Jorge salió corriendo con el machete ensangrentado en mano, dejando atrás al
manco para alcanzar a Lucía en la fonda. Al llegar éste le contó todo como pudo
de rápido y la muchacha, por miedo de que el malvado carnicero pudiera hacerle
daño a su amado Pedro al saber de su romance, salió huyendo de la mano de su
hermano hacia algún lugar desconocido, sin avisar. Jamás se volvió a saber de
ellos por esos territorios.
Doña Bruna fue golpeada y despedida
por aquel carnicero, despreciada por la gente que conoció después su denigrante
historia. Murió al poco tiempo sola, pidiendo limosna cerca del cambio de vía. Un
día después de correr a la mujer, el carnicero fue encontrado muerto en su
misma casa, tirado boca abajo, víctima de un infarto fulminante.
Aquel sábado Pedro esperó por
varias horas. Al comprender que Lucía no llegaría se marchó creyendo que el
amor de su vida lo había engañado, sin embargo, la noticia de lo que había
pasado pronto llegó a sus oídos, comprendiéndolo todo.

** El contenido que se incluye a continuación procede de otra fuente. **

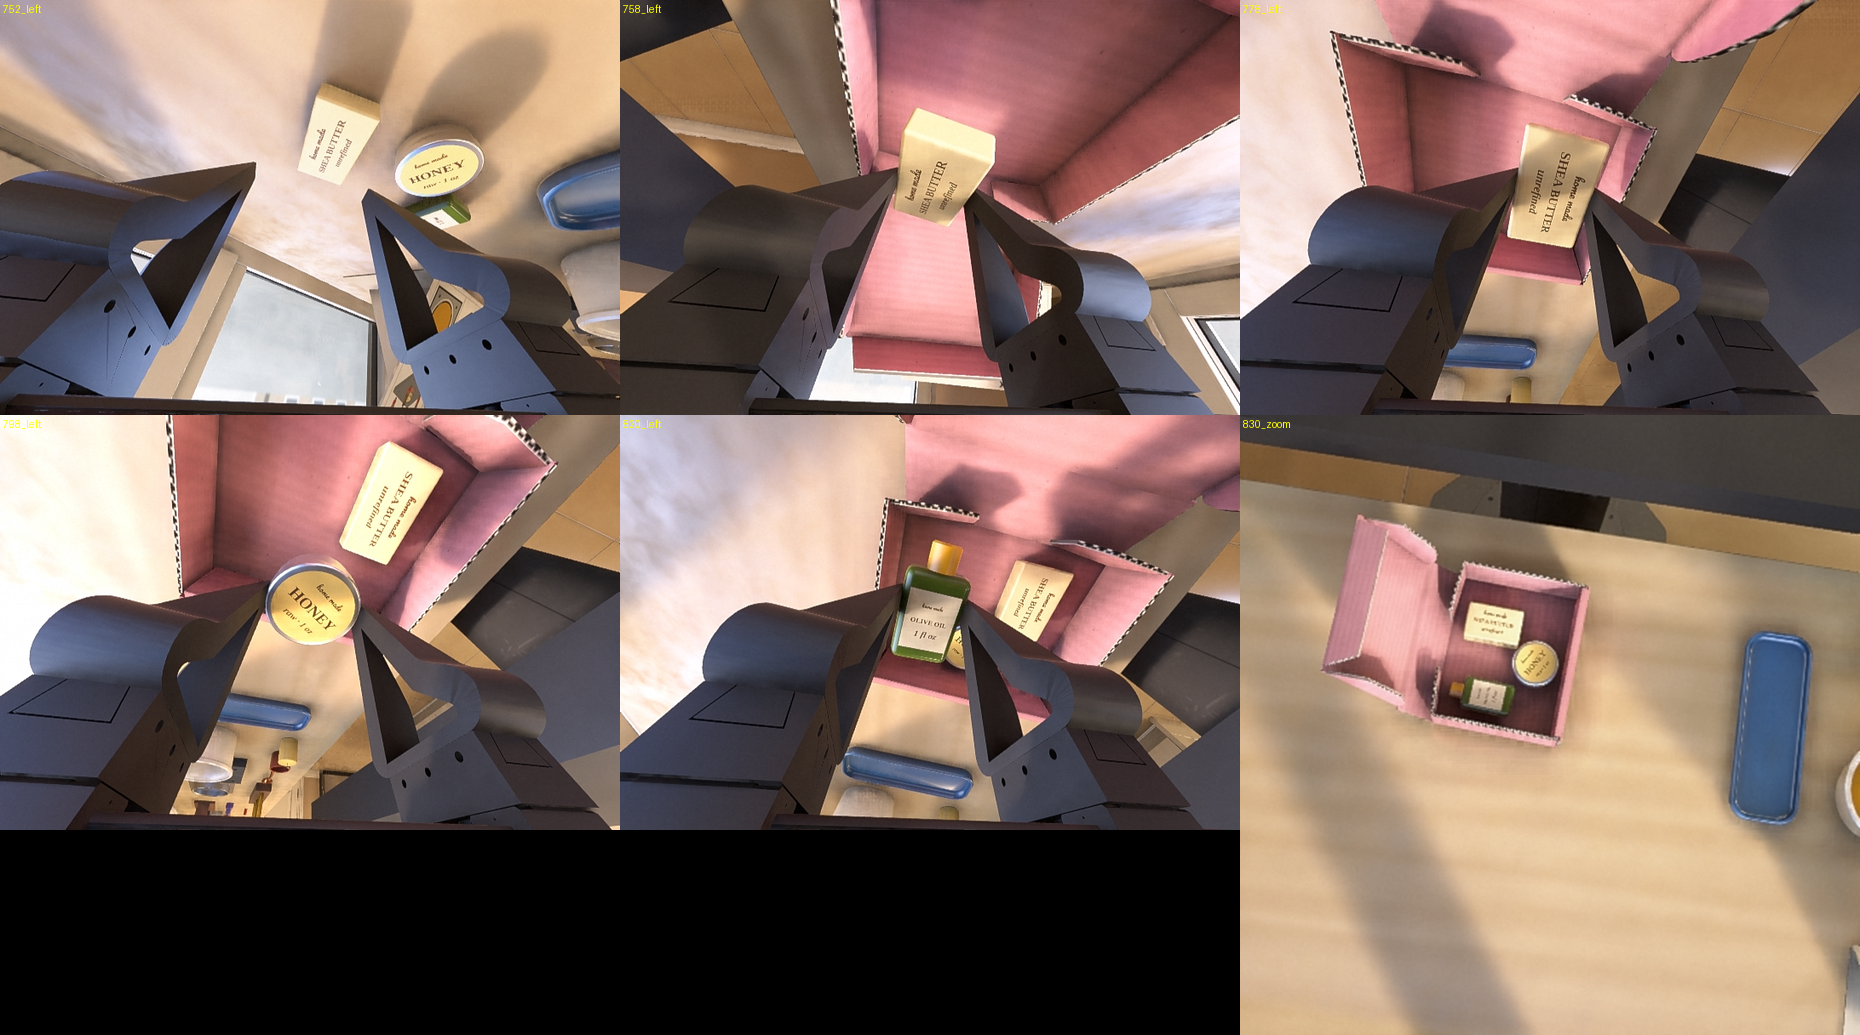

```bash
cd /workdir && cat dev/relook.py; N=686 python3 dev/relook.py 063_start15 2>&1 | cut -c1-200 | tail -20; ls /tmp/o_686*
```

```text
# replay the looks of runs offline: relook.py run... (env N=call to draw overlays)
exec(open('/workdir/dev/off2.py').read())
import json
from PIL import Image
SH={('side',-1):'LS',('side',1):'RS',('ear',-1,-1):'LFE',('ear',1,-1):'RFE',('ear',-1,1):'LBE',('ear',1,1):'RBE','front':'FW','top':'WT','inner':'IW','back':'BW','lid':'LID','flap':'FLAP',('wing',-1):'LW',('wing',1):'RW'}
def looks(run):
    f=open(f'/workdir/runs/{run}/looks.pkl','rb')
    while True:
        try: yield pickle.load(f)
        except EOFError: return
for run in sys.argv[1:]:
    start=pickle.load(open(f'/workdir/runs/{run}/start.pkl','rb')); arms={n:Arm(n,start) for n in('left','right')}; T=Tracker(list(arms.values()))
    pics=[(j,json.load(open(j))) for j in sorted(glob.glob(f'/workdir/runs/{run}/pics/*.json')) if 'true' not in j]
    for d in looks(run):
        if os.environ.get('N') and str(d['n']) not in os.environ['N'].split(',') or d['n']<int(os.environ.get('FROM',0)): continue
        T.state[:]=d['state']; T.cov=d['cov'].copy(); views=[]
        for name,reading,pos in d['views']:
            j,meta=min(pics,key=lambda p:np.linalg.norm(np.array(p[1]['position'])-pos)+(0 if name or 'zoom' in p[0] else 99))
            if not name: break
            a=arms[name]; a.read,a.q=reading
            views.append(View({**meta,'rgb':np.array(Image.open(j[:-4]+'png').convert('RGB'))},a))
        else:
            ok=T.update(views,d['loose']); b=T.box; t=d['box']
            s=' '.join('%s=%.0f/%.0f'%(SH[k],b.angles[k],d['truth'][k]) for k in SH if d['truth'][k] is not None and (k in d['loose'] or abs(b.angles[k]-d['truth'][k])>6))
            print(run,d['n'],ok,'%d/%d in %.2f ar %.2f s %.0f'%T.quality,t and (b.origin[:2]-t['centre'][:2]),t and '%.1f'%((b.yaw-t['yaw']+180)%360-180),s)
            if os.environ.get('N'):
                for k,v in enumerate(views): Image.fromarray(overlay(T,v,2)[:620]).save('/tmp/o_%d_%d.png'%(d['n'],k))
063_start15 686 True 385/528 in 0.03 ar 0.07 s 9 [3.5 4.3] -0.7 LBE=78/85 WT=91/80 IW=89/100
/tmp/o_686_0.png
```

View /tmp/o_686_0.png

Desde ese día Pedro dejó de ir a
trabajar, ya como indigente visitaba a diario el parque hablando solo y
llorando la ausencia de su amada. Cuentan que la última vez que se le vio en el
lugar lloró de tal manera que el cielo no quiso dejarlo solo. Gota a gota la
lluvia comenzó a humedecer el suelo, arrastrando el enorme volumen de llanto de
Pedro y regándolo por todo el parque. De Pedro tampoco se volvió a saber más.
Cuentan que con el tiempo, los árboles
que había en el lugar y otros que se han sembrado y crecido en esa tierra
mojada por la lluvia y lágrimas de Pedro, no son como cualquier otro. Bajo
aquella sombra vegetal, al soplar el viento, algo más que oxígeno ronda el
ambiente, algo más que causa que las parejas que cruzan por el ahora llamado
Parque Juárez se detengan y se miren a los ojos con el irresistible deseo de besarse
apasionadamente.
Los besos del Parque Juárez son
tal vez todos aquellos que alguna vez Lucía prometió a su enamorado, besos que
no llegaron a los labios de Pedro, pero que tal vez se sigan manifestando hasta
el final de los tiempos en cada pareja de enamorados que pasa por aquel lugar.